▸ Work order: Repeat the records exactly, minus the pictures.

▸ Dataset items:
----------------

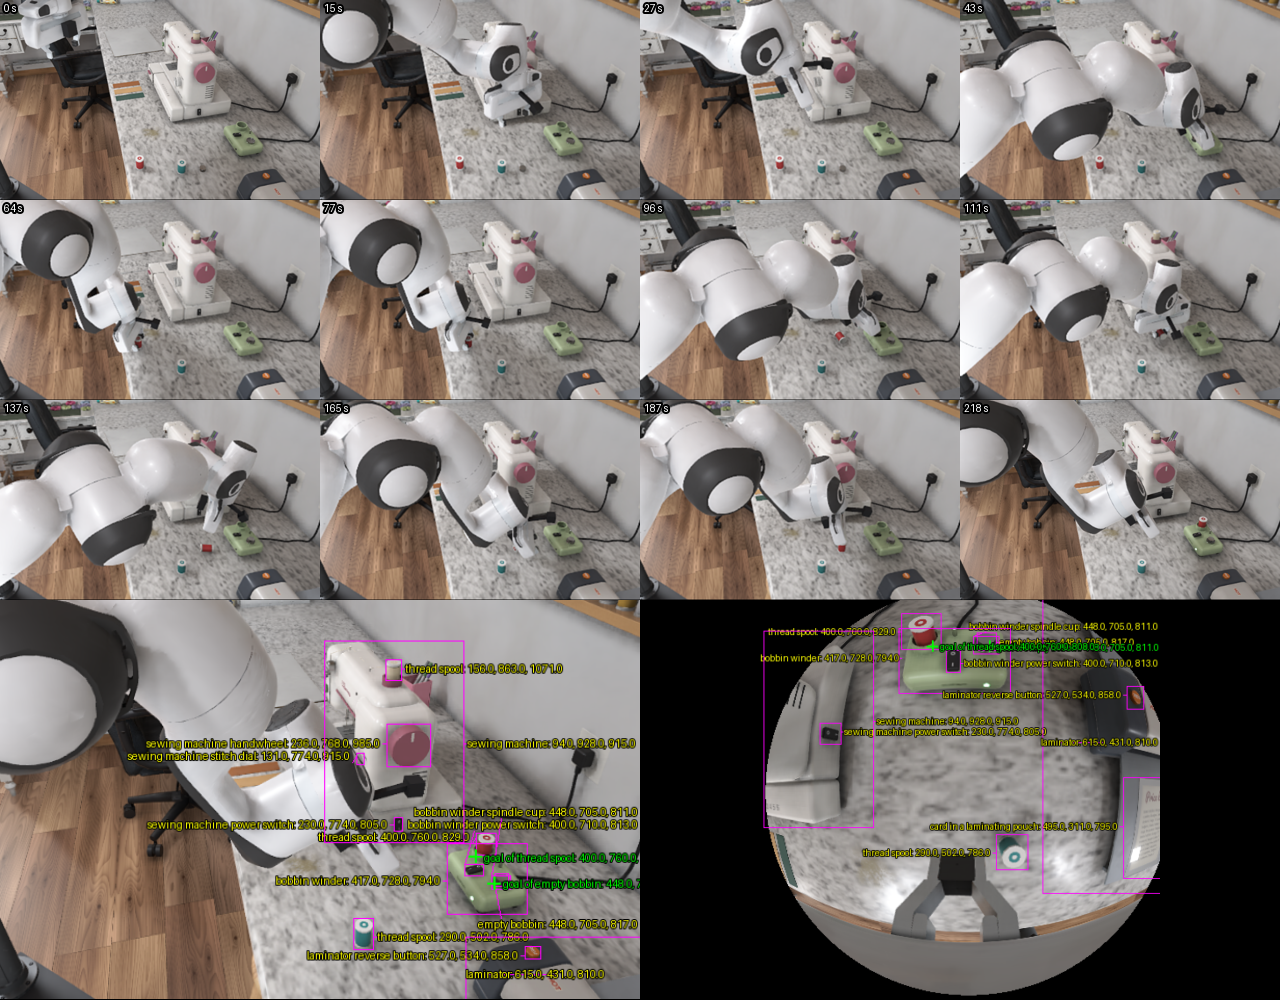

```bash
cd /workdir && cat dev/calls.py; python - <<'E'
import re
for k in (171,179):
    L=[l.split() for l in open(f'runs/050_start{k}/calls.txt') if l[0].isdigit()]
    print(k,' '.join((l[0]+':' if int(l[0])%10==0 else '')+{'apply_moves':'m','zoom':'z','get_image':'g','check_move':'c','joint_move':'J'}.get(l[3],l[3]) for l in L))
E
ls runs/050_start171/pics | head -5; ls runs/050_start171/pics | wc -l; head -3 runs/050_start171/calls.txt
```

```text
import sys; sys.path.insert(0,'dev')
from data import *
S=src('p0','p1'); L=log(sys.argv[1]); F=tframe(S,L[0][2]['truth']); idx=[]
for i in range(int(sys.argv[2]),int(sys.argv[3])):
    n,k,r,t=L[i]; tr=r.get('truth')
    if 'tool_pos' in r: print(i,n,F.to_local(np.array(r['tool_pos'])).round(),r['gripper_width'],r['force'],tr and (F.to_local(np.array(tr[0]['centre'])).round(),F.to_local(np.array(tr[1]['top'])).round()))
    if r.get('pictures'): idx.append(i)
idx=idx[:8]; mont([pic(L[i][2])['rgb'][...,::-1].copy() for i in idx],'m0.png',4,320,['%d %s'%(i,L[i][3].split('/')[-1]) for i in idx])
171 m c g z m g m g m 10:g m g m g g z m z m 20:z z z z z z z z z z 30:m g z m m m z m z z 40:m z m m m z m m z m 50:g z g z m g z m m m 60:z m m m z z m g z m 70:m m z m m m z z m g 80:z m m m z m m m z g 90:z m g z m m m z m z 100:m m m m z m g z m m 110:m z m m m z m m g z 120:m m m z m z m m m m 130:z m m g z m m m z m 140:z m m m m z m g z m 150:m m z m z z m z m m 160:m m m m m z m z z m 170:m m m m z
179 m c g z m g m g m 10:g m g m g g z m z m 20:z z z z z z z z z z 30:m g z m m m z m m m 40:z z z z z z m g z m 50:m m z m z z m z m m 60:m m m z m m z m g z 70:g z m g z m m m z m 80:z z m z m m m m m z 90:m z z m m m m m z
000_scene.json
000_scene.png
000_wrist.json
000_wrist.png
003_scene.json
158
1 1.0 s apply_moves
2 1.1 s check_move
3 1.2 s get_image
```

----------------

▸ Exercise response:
```bash
cd /workdir && cat dev/calls.py; python - <<'E'
import re
for k in (171,179):
    L=[l.split() for l in open(f'runs/050_start{k}/calls.txt') if l[0].isdigit()]
    print(k,' '.join((l[0]+':' if int(l[0])%10==0 else '')+{'apply_moves':'m','zoom':'z','get_image':'g','check_move':'c','joint_move':'J'}.get(l[3],l[3]) for l in L))
E
ls runs/050_start171/pics | head -5; ls runs/050_start171/pics | wc -l; head -3 runs/050_start171/calls.txt
```

```text
import sys; sys.path.insert(0,'dev')
from data import *
S=src('p0','p1'); L=log(sys.argv[1]); F=tframe(S,L[0][2]['truth']); idx=[]
for i in range(int(sys.argv[2]),int(sys.argv[3])):
    n,k,r,t=L[i]; tr=r.get('truth')
    if 'tool_pos' in r: print(i,n,F.to_local(np.array(r['tool_pos'])).round(),r['gripper_width'],r['force'],tr and (F.to_local(np.array(tr[0]['centre'])).round(),F.to_local(np.array(tr[1]['top'])).round()))
    if r.get('pictures'): idx.append(i)
idx=idx[:8]; mont([pic(L[i][2])['rgb'][...,::-1].copy() for i in idx],'m0.png',4,320,['%d %s'%(i,L[i][3].split('/')[-1]) for i in idx])
171 m c g z m g m g m 10:g m g m g g z m z m 20:z z z z z z z z z z 30:m g z m m m z m z z 40:m z m m m z m m z m 50:g z g z m g z m m m 60:z m m m z z m g z m 70:m m z m m m z z m g 80:z m m m z m m m z g 90:z m g z m m m z m z 100:m m m m z m g z m m 110:m z m m m z m m g z 120:m m m z m z m m m m 130:z m m g z m m m z m 140:z m m m m z m g z m 150:m m z m z z m z m m 160:m m m m m z m z z m 170:m m m m z
179 m c g z m g m g m 10:g m g m g g z m z m 20:z z z z z z z z z z 30:m g z m m m z m m m 40:z z z z z z m g z m 50:m m z m z z m z m m 60:m m m z m m z m g z 70:g z m g z m m m z m 80:z z m z m m m m m z 90:m z z m m m m m z
000_scene.json
000_scene.png
000_wrist.json
000_wrist.png
003_scene.json
158
1 1.0 s apply_moves
2 1.1 s check_move
3 1.2 s get_image
```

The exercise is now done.